Back
Faith G. Harper: This Is Your Brain on Depression (2018, Microcosm Publishing) 4 stars

When we are at our healthiest, we have a larger experience of life. Like the top of the funnel, you can pour in these stressors and have room for them to exist without spillover. Then depressive symptoms kick in (sleep problems, decreased energy, etc.), and this is where the funnel starts to narrow, because we start letting go of the things that seem the most optional. You know. The self-care stuff, like getting enough good quality sleep, eating the foods that are healthiest for our bodies, moving those same-said bodies around a little bit, etc. The problem is, the optional things are the things that most nourish us. So, we funnel into a narrower and narrower way of living as we are depleted more and more. Eventually the only things left are the stressful things we should attend to, rather than the things that give us joy. Trying to manage depression leads us to do the exact things that reinforce the depression instead.

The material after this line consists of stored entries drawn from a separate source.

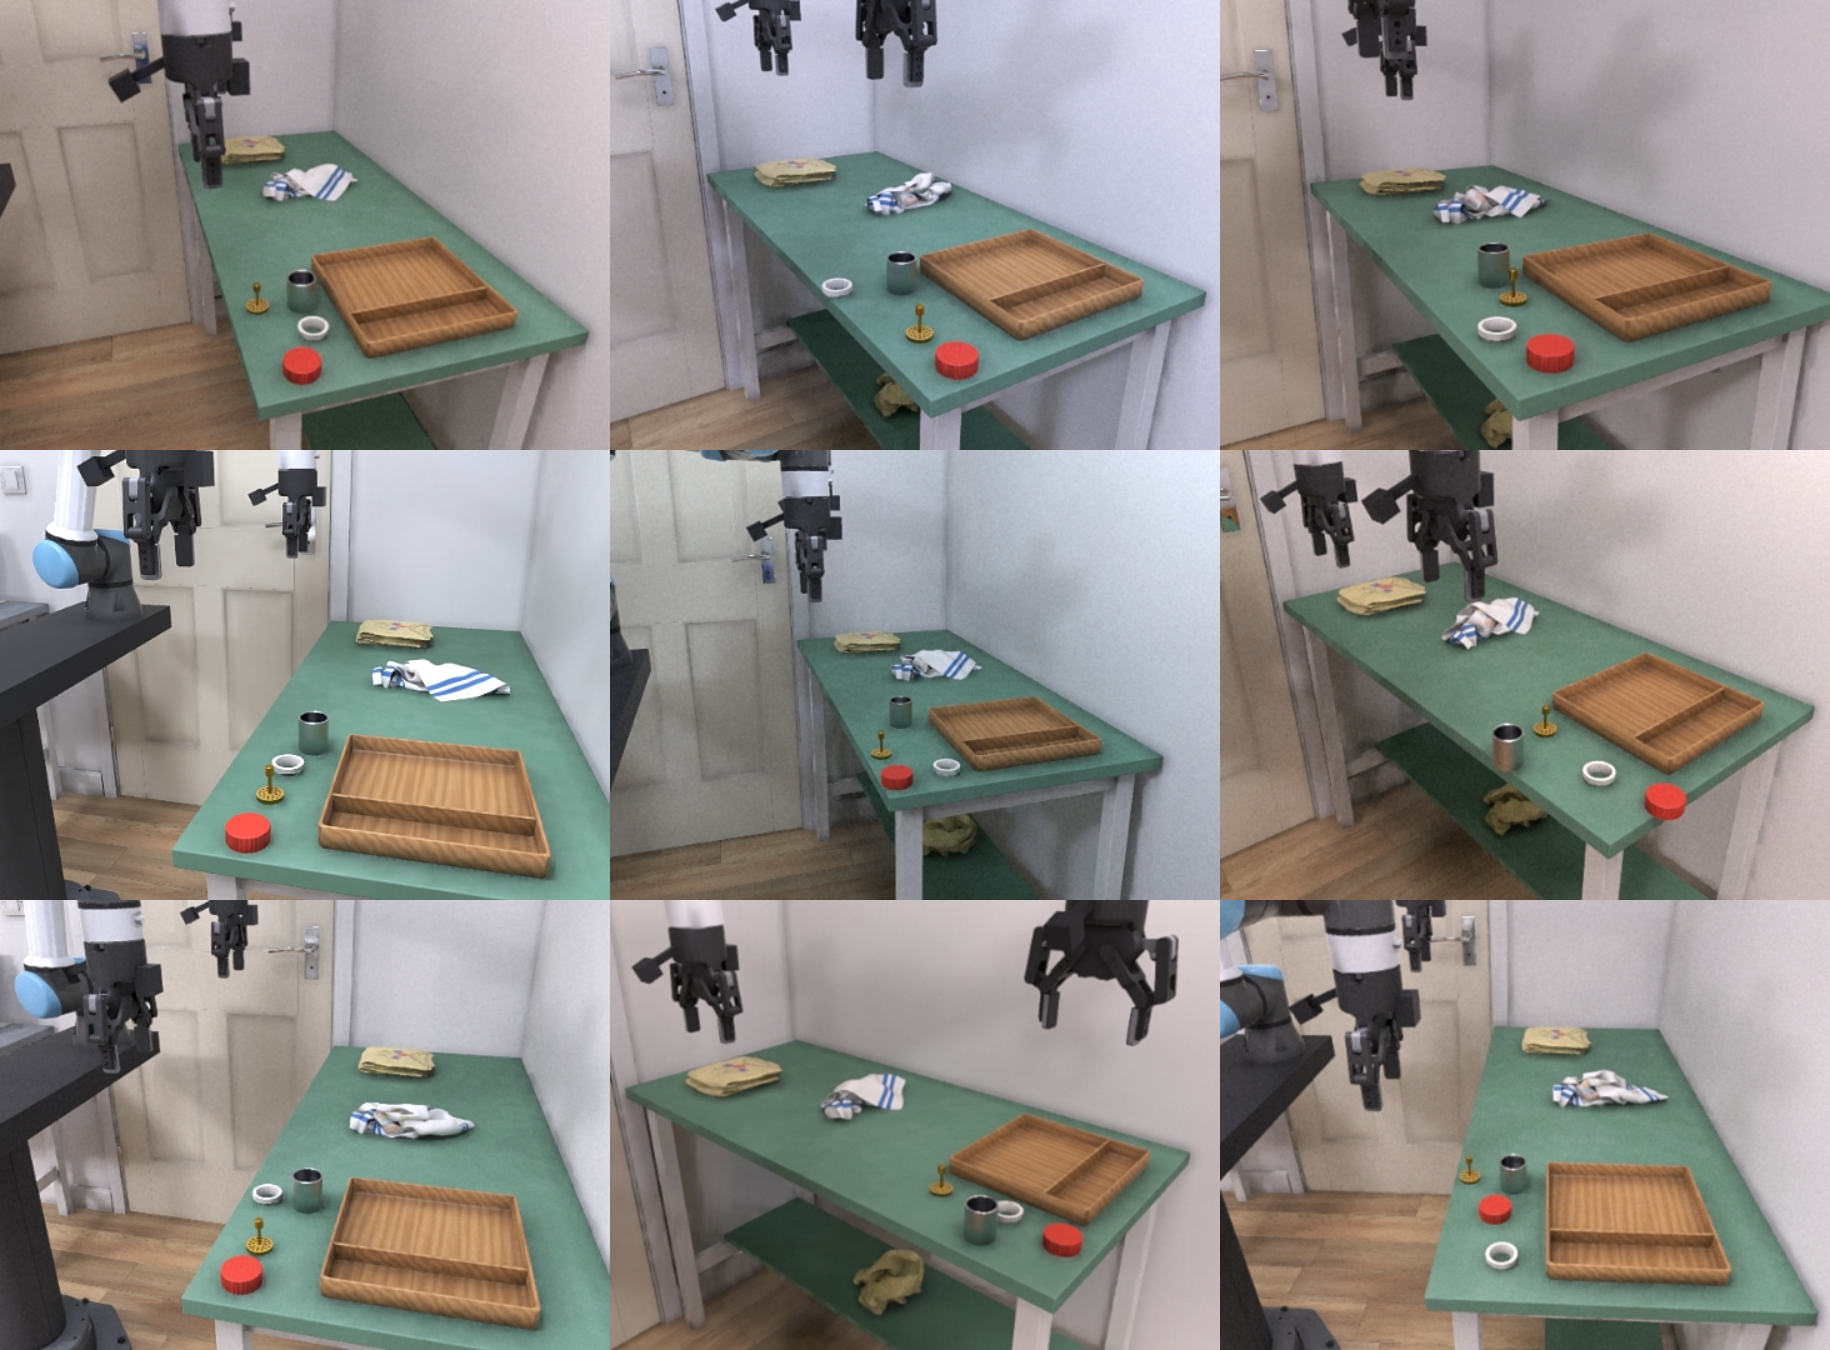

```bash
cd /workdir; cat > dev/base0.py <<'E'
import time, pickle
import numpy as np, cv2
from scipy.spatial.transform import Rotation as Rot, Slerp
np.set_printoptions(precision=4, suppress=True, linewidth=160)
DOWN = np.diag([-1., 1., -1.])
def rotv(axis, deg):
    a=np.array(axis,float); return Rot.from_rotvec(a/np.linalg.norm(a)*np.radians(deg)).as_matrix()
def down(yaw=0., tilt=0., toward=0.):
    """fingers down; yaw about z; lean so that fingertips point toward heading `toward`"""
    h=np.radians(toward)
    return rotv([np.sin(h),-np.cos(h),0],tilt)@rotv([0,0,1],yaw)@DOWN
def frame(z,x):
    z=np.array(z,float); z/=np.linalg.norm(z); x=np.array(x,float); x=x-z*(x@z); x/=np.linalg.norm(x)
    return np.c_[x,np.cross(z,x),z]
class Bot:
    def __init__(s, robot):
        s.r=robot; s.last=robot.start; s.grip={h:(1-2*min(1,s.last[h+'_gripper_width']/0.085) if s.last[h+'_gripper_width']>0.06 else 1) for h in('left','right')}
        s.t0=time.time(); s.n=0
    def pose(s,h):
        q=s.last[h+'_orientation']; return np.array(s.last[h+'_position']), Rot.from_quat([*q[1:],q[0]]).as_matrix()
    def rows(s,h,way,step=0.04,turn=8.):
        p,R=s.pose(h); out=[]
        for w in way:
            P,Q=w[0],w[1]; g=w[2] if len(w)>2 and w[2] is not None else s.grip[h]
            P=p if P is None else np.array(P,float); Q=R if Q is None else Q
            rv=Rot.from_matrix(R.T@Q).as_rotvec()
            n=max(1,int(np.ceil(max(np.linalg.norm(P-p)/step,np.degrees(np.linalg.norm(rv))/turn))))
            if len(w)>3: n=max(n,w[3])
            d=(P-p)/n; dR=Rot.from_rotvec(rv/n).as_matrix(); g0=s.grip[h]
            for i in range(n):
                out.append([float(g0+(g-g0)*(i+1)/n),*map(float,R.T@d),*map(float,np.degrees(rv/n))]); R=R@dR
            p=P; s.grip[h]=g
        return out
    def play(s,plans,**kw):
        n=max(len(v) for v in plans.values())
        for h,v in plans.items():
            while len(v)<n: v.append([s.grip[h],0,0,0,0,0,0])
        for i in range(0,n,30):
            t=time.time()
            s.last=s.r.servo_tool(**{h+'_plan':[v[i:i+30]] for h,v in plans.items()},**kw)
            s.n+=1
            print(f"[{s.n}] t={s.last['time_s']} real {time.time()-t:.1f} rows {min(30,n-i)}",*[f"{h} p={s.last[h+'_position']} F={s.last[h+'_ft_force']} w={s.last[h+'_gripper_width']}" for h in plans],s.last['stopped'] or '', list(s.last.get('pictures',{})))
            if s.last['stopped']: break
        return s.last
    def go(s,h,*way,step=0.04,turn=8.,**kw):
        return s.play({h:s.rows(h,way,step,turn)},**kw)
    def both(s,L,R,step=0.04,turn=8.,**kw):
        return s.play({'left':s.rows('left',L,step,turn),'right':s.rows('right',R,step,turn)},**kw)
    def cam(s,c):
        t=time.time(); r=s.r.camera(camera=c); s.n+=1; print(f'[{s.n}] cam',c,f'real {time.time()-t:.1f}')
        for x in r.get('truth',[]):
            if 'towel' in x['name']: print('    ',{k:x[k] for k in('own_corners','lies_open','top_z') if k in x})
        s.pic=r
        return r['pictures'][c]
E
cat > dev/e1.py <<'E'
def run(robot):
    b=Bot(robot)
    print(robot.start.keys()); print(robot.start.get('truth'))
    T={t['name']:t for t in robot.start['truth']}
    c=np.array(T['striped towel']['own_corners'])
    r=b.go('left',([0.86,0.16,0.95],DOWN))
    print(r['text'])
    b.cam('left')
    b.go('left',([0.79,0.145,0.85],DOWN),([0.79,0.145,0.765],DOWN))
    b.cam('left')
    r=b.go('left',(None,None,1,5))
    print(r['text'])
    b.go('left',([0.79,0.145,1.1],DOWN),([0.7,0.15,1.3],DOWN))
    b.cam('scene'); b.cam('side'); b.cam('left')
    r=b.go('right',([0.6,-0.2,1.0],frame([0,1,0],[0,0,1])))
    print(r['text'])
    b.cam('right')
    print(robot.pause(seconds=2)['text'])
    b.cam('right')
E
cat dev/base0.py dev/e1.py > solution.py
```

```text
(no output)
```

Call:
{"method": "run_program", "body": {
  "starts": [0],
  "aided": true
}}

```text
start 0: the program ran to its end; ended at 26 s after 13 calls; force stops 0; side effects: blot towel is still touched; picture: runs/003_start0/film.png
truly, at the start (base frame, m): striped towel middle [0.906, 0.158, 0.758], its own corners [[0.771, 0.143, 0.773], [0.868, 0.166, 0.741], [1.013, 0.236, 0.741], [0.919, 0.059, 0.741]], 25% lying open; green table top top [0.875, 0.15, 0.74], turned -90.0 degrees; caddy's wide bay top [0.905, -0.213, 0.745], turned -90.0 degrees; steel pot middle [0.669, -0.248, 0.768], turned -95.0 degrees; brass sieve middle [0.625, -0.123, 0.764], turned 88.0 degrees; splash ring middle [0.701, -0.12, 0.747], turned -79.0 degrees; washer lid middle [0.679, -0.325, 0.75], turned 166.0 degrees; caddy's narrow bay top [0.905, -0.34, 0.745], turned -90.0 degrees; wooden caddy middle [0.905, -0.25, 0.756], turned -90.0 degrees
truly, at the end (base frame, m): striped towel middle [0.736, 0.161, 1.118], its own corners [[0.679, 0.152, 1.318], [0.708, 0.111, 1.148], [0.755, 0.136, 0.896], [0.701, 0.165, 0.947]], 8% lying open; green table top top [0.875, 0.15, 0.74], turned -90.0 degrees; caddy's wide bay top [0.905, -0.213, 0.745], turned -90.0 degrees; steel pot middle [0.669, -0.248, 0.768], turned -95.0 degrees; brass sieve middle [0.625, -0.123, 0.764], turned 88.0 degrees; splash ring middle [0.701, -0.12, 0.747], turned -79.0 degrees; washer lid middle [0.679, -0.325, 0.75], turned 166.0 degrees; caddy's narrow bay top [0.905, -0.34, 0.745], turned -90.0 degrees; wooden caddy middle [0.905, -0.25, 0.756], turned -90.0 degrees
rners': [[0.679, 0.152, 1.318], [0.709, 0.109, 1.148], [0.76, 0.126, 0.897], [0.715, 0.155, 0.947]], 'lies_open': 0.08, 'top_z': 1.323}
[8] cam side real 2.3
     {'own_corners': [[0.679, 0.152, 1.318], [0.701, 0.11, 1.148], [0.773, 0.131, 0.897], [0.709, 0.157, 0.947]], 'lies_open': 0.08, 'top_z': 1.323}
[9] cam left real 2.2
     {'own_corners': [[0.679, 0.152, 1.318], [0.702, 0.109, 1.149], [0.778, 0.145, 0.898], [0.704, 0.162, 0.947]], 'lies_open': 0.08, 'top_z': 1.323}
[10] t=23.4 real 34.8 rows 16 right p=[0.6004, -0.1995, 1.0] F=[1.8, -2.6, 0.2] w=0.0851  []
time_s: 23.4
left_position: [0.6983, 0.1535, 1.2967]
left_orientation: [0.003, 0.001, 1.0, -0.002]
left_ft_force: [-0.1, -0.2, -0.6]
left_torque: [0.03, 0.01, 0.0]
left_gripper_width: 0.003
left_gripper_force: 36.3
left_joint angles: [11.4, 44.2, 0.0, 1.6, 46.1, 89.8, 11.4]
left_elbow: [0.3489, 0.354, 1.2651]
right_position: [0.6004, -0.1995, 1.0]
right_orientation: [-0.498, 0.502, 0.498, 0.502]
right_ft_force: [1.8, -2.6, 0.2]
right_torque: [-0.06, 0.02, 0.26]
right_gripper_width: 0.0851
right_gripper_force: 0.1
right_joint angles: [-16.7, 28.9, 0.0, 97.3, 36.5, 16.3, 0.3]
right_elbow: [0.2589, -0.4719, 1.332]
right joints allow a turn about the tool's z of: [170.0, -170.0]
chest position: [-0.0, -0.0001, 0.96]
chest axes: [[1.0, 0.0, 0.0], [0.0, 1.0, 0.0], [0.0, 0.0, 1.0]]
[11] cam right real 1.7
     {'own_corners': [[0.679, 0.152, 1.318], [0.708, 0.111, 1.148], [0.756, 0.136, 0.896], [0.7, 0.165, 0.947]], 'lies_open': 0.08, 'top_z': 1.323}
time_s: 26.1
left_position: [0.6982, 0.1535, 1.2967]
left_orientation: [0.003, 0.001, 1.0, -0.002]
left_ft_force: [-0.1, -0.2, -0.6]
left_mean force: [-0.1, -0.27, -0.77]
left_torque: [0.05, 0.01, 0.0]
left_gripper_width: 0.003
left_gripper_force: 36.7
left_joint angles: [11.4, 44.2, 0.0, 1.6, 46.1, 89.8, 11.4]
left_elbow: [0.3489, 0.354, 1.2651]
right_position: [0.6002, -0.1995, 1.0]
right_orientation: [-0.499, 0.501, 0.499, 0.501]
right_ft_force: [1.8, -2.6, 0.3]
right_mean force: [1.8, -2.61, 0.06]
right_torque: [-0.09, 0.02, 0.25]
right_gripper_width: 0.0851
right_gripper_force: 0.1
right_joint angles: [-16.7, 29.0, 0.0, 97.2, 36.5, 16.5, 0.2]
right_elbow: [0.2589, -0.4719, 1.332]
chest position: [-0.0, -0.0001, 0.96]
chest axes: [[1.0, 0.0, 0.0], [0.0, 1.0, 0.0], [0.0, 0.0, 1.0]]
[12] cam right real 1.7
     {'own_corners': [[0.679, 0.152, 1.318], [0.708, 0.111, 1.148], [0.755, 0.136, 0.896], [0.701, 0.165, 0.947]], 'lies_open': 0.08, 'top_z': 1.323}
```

This Is Your Brain on Depression by  (11%)

The concept of depression funnel / exhaustion funnel put words on what has been my main problem since the first lockdown (it actually goes back quite a bit, but the pandemic exacerbated it): I had more time for myself and filled it with too many productive activities, with things I thought I should do, and not enough things that I just like to do, things that bring me joy.

Looking back at 2021, I'm happy I read so many books-that-weren't-comics (last time it happened, I was a child... probably?), but maybe I should slow down a bit on Very Serious Non-Fiction Books About Important Topics™ and make more space for silly stuff and fiction.